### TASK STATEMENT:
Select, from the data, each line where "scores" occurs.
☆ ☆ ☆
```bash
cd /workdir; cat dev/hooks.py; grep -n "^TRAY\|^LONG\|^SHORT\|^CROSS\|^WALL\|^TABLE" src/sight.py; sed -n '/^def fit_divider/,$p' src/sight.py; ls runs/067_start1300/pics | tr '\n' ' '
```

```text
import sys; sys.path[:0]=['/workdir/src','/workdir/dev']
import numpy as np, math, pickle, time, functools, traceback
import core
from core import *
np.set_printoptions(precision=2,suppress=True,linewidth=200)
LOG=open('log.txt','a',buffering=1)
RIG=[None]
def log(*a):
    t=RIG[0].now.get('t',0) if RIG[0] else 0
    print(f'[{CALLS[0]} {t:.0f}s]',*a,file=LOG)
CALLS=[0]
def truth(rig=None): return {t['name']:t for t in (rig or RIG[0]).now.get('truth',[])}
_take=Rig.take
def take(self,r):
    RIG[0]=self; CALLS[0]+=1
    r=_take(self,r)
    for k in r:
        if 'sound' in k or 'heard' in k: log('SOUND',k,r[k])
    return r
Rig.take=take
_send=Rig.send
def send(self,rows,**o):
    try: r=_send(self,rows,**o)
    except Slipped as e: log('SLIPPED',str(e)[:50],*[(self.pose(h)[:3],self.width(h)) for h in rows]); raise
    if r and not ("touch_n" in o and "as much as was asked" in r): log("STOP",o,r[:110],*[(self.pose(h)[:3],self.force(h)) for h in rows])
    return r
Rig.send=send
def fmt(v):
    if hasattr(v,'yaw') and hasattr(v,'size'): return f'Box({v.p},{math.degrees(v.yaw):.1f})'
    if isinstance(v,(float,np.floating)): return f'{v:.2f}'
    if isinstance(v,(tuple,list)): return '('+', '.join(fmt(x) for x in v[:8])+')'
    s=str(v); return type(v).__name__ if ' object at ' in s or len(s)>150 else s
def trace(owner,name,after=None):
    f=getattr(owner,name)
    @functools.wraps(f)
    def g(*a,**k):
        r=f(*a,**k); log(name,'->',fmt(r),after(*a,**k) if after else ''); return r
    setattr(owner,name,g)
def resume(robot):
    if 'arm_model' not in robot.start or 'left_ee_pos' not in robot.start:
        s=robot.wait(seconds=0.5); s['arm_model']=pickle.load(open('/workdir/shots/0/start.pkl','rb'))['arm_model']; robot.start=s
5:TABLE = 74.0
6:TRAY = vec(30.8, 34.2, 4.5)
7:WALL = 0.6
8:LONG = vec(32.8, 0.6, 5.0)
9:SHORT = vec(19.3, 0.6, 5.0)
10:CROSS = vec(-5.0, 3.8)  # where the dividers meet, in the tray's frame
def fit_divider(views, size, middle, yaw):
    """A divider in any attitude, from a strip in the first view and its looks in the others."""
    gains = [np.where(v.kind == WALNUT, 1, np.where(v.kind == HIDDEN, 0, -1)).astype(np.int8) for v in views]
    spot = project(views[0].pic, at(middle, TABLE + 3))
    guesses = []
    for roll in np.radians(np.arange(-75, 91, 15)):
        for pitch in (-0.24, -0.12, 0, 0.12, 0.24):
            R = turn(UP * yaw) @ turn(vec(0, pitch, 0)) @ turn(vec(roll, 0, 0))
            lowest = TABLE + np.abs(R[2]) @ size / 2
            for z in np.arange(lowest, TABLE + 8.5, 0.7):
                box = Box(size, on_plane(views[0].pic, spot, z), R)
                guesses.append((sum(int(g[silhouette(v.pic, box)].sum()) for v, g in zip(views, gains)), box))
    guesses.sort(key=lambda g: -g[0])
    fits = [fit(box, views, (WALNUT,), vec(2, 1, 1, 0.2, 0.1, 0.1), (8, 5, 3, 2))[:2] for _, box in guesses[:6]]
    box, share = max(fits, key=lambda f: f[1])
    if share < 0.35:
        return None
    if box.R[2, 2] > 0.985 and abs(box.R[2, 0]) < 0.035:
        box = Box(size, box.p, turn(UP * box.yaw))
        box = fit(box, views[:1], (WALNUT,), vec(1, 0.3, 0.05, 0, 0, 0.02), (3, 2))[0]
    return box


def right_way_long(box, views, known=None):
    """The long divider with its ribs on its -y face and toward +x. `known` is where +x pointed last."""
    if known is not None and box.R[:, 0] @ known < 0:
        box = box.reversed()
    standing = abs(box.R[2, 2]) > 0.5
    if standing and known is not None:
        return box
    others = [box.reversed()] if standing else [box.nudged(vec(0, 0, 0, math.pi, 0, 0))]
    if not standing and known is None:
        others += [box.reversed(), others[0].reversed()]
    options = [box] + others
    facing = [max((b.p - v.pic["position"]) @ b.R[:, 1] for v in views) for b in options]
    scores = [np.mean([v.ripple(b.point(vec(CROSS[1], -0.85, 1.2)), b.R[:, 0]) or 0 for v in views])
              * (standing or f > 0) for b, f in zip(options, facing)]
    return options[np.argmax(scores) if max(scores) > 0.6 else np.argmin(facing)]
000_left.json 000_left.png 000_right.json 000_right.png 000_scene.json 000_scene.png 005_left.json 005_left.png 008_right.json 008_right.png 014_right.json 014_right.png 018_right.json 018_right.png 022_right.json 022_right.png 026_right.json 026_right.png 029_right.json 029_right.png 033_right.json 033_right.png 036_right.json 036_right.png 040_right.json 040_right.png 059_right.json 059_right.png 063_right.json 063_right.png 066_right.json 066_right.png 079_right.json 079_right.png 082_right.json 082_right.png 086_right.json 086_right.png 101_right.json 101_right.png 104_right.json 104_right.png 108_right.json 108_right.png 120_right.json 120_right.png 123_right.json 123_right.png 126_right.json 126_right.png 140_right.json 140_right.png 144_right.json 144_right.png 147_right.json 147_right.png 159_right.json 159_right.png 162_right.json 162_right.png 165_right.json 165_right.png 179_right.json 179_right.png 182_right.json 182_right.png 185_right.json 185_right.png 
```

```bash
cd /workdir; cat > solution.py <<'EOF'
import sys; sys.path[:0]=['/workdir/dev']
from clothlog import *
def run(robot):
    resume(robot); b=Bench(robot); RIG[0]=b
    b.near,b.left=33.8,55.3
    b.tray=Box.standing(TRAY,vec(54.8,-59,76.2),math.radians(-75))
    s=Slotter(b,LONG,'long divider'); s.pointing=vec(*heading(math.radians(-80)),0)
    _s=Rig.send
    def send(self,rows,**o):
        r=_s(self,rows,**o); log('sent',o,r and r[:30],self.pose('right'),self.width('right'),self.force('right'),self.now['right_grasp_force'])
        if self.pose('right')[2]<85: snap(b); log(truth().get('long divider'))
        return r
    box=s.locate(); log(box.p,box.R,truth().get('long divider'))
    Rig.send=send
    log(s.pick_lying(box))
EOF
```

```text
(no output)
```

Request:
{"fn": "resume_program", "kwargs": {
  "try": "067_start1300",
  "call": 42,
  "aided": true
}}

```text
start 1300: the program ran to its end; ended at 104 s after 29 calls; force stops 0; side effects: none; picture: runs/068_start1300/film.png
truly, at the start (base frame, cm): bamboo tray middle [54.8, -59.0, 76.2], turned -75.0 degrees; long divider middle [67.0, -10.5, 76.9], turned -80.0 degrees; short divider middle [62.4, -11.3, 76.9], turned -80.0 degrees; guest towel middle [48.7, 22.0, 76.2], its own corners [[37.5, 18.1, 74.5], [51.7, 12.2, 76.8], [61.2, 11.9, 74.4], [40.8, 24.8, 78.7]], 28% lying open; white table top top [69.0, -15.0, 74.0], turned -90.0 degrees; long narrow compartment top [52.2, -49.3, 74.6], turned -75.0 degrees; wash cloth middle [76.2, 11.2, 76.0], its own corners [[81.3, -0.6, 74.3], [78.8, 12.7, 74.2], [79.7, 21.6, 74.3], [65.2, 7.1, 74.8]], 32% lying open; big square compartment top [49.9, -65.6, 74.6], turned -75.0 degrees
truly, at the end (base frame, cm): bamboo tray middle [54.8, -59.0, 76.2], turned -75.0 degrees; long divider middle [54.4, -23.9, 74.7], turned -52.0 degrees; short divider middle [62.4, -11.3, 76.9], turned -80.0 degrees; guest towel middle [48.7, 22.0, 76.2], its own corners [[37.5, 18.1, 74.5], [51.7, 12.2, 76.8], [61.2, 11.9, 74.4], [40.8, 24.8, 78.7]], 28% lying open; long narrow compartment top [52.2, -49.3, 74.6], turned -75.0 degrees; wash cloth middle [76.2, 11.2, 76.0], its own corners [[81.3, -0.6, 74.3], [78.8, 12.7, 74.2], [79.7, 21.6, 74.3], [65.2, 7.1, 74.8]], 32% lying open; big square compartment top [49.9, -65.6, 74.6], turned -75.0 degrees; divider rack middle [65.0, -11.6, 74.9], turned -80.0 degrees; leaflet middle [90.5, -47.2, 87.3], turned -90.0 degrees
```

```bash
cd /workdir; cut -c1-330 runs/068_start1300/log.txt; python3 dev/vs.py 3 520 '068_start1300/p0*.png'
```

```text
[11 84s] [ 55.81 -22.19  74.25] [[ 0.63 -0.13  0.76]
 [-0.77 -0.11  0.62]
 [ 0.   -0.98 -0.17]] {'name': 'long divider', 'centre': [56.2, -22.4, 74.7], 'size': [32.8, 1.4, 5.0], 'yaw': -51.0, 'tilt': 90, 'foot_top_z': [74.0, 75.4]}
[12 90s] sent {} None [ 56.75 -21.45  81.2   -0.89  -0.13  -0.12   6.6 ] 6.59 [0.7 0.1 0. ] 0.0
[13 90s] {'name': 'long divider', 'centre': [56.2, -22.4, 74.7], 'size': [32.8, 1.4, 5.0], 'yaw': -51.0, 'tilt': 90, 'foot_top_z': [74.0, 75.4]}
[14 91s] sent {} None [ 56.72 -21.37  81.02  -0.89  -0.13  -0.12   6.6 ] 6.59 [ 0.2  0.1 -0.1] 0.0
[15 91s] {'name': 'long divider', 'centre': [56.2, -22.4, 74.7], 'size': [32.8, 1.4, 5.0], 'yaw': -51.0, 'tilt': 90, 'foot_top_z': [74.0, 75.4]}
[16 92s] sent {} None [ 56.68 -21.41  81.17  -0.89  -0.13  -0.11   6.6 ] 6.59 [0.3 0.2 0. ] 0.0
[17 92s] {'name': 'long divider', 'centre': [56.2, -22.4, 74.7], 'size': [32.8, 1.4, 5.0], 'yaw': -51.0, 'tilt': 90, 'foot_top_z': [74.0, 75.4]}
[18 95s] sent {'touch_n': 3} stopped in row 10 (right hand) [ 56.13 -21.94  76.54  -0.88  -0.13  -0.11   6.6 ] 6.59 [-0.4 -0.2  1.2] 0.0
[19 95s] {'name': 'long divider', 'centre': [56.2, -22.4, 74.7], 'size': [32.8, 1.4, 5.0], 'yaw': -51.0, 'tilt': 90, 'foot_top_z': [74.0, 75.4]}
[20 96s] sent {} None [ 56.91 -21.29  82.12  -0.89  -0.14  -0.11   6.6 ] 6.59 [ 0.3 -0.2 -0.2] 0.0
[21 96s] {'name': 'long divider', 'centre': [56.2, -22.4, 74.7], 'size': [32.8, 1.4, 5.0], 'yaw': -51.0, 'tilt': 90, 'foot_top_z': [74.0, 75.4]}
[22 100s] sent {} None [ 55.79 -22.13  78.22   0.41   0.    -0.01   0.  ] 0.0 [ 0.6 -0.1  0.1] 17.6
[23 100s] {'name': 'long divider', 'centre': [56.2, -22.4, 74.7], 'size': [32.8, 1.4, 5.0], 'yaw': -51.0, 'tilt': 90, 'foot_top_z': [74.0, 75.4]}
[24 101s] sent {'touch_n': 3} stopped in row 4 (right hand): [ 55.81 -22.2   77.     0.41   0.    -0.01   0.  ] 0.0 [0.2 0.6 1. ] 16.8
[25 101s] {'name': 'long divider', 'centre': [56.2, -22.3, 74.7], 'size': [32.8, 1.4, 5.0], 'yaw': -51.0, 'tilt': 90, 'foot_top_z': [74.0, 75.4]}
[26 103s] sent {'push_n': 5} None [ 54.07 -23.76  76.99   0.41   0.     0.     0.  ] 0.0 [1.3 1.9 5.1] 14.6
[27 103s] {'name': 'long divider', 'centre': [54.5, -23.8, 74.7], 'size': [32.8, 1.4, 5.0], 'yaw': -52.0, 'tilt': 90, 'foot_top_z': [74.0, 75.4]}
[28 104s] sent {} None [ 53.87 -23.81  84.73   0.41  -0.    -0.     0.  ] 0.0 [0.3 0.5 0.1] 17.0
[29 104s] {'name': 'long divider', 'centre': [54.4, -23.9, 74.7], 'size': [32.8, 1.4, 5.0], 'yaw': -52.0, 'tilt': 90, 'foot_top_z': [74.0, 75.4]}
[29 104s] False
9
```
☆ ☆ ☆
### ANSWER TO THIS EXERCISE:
    scores = [np.mean([v.ripple(b.point(vec(CROSS[1], -0.85, 1.2)), b.R[:, 0]) or 0 for v in views])
    return options[np.argmax(scores) if max(scores) > 0.6 else np.argmin(facing)]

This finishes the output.